Preceding 'furniture'. I don't think there's a definitive answer for this, but which do you favour and why? Need to make a swift decision for branding for my new business. TIA!

OP posts:
Addley · 06/06/2017 19:01

Mid-century for me.

David Crystal is interesting on this, in Making A Point.

JemIsMyNameNooneElseIsTheSame · 06/06/2017 19:09

I'm thinking the same Addley, but visually 'midcentury' would work much better for my logo. Not sure if I can let the aesthetics win!

OP posts:
finnthepink · 06/06/2017 19:12

First or last.

Last option tends to be more US English but you could use it if you really wanted to.

Golondrina · 06/06/2017 19:15

I would say that if it precedes a noun then it would be hypenated: mid-century furniture. Because it's a compound adjective.

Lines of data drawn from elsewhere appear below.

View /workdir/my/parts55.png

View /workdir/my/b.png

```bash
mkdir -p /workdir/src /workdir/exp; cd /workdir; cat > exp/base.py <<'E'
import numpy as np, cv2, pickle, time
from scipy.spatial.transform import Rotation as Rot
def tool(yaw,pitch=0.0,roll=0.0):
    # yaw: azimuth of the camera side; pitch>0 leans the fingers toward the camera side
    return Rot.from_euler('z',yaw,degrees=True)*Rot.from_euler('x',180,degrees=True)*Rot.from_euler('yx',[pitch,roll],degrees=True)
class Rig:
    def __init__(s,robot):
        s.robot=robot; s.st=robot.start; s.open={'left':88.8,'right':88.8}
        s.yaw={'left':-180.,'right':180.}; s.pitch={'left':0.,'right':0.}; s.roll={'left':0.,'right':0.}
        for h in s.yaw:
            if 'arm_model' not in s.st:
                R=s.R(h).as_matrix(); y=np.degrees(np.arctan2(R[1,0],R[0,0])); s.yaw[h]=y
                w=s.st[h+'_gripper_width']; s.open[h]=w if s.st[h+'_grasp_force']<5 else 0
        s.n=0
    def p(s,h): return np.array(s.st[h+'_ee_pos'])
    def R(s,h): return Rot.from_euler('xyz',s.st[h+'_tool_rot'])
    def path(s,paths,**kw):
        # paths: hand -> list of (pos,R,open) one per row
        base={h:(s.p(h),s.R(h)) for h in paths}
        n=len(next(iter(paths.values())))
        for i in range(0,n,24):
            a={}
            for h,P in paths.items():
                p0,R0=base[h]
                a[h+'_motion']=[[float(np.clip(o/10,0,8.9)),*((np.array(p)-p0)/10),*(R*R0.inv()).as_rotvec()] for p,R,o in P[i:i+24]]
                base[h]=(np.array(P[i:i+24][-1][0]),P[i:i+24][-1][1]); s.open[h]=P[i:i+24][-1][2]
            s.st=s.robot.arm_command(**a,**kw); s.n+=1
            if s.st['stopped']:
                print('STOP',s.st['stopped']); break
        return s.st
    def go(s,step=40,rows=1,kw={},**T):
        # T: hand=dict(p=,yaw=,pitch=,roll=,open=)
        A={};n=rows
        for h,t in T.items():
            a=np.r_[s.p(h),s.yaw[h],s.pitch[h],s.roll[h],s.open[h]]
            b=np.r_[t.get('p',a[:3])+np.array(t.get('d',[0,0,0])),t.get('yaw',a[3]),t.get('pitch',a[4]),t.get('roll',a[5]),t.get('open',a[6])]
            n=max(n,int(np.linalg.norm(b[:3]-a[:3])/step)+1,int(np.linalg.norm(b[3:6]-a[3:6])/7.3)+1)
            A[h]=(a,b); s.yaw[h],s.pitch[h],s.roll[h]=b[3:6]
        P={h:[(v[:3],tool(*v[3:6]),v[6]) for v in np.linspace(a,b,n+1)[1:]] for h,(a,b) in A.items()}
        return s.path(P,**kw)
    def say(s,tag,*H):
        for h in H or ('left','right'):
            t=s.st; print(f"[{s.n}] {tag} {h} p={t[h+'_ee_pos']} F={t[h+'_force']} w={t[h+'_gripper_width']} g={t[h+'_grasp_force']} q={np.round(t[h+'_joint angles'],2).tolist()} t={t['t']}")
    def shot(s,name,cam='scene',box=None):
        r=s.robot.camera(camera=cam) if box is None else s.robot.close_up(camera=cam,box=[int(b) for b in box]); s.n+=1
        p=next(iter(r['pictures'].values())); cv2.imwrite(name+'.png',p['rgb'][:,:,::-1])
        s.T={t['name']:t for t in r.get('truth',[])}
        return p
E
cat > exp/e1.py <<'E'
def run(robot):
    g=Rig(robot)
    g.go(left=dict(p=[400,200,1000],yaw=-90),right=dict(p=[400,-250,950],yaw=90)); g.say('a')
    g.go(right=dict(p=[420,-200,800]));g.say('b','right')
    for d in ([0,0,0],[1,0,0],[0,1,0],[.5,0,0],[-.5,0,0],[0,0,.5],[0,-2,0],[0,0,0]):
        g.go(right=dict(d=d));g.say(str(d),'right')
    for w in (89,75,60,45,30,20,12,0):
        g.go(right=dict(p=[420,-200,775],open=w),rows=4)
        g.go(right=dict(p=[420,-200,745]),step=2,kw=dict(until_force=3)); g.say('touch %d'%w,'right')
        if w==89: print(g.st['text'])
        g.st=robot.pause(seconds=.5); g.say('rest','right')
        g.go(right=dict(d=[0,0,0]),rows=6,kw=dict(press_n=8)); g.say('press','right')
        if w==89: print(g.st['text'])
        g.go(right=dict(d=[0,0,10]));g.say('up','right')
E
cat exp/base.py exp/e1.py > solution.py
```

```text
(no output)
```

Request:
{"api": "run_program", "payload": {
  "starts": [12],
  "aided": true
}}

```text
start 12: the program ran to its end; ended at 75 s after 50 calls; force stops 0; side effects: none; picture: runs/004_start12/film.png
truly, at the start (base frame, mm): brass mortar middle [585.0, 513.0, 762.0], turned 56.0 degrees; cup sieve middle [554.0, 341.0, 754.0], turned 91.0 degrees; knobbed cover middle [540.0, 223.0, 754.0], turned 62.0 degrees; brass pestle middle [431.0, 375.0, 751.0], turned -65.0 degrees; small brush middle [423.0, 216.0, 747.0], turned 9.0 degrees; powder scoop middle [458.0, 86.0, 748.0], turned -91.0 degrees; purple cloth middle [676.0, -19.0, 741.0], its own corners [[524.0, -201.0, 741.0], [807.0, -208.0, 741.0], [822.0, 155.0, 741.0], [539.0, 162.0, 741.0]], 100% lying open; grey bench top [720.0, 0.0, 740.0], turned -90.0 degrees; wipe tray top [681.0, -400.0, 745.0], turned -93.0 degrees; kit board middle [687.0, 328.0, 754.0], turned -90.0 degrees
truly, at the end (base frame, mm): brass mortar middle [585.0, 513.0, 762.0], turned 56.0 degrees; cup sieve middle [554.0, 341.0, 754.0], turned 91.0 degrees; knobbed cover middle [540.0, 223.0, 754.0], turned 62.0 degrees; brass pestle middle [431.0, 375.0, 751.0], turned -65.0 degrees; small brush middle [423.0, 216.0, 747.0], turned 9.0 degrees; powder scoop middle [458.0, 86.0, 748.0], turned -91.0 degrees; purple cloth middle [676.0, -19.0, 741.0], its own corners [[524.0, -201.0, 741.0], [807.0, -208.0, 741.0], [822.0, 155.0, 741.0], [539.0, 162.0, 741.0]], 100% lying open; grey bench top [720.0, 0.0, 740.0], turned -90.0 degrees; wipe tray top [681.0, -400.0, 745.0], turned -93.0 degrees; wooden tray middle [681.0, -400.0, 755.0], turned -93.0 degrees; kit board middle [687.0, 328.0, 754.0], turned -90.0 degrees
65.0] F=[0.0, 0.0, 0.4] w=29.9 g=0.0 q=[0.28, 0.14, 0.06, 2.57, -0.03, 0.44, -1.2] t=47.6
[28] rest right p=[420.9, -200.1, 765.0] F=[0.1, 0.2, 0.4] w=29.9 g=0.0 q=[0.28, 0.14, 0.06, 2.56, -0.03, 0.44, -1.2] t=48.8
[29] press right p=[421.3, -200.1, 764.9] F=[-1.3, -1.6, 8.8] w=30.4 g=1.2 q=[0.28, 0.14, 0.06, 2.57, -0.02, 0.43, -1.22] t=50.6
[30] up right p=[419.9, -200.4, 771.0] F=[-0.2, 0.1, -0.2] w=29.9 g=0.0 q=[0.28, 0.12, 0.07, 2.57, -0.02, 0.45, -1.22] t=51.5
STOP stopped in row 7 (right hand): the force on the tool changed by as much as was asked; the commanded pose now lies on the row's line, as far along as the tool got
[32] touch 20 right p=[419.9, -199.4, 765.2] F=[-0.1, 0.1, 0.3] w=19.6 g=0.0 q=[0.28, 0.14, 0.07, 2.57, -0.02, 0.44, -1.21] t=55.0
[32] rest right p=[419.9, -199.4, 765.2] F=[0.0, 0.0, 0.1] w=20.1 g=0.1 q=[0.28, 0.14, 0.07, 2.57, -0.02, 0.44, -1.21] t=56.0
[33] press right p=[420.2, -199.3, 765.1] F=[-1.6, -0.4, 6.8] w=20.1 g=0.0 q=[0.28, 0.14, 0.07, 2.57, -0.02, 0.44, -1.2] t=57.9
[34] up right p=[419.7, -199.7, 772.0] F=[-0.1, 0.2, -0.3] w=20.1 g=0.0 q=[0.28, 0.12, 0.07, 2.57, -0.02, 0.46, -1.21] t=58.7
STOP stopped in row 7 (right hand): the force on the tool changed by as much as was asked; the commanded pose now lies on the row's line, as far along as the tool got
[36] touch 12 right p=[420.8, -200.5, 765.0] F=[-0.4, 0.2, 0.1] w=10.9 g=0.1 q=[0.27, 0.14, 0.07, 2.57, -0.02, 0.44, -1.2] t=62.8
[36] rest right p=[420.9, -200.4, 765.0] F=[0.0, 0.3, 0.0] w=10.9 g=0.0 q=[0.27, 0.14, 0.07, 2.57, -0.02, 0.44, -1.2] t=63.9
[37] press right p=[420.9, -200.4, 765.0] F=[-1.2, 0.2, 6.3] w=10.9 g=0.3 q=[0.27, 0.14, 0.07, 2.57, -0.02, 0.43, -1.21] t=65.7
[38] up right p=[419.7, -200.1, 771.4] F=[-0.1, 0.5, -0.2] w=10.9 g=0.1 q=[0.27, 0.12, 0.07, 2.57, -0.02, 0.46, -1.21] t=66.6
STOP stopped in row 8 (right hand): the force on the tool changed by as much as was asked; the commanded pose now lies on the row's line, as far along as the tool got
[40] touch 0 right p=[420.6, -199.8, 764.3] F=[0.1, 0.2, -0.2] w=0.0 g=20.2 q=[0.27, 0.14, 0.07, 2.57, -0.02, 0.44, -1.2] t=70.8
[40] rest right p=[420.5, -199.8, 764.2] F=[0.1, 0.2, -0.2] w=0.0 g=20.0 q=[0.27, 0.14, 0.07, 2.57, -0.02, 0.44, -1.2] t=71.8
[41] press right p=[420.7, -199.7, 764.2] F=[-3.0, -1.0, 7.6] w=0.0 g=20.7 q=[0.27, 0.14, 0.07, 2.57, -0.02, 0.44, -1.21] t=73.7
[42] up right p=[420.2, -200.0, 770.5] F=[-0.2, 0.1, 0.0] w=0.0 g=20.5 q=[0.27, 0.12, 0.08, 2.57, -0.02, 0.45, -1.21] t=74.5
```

finnthepink · 06/06/2017 20:55

Yes, but there's an ongoing trend in the US towards no hyphen so it's not incorrect as such (not that I like it). Well, this is pedants' corner Grin

VintagePerfumista · 07/06/2017 17:51

It looks wrong in any case because hypens aside, surely you need to specify which century?

VintagePerfumista · 07/06/2017 17:51

hyphens even. Grin

finnthepink · 07/06/2017 20:08

It's the name of a specific style though, mid-century modern.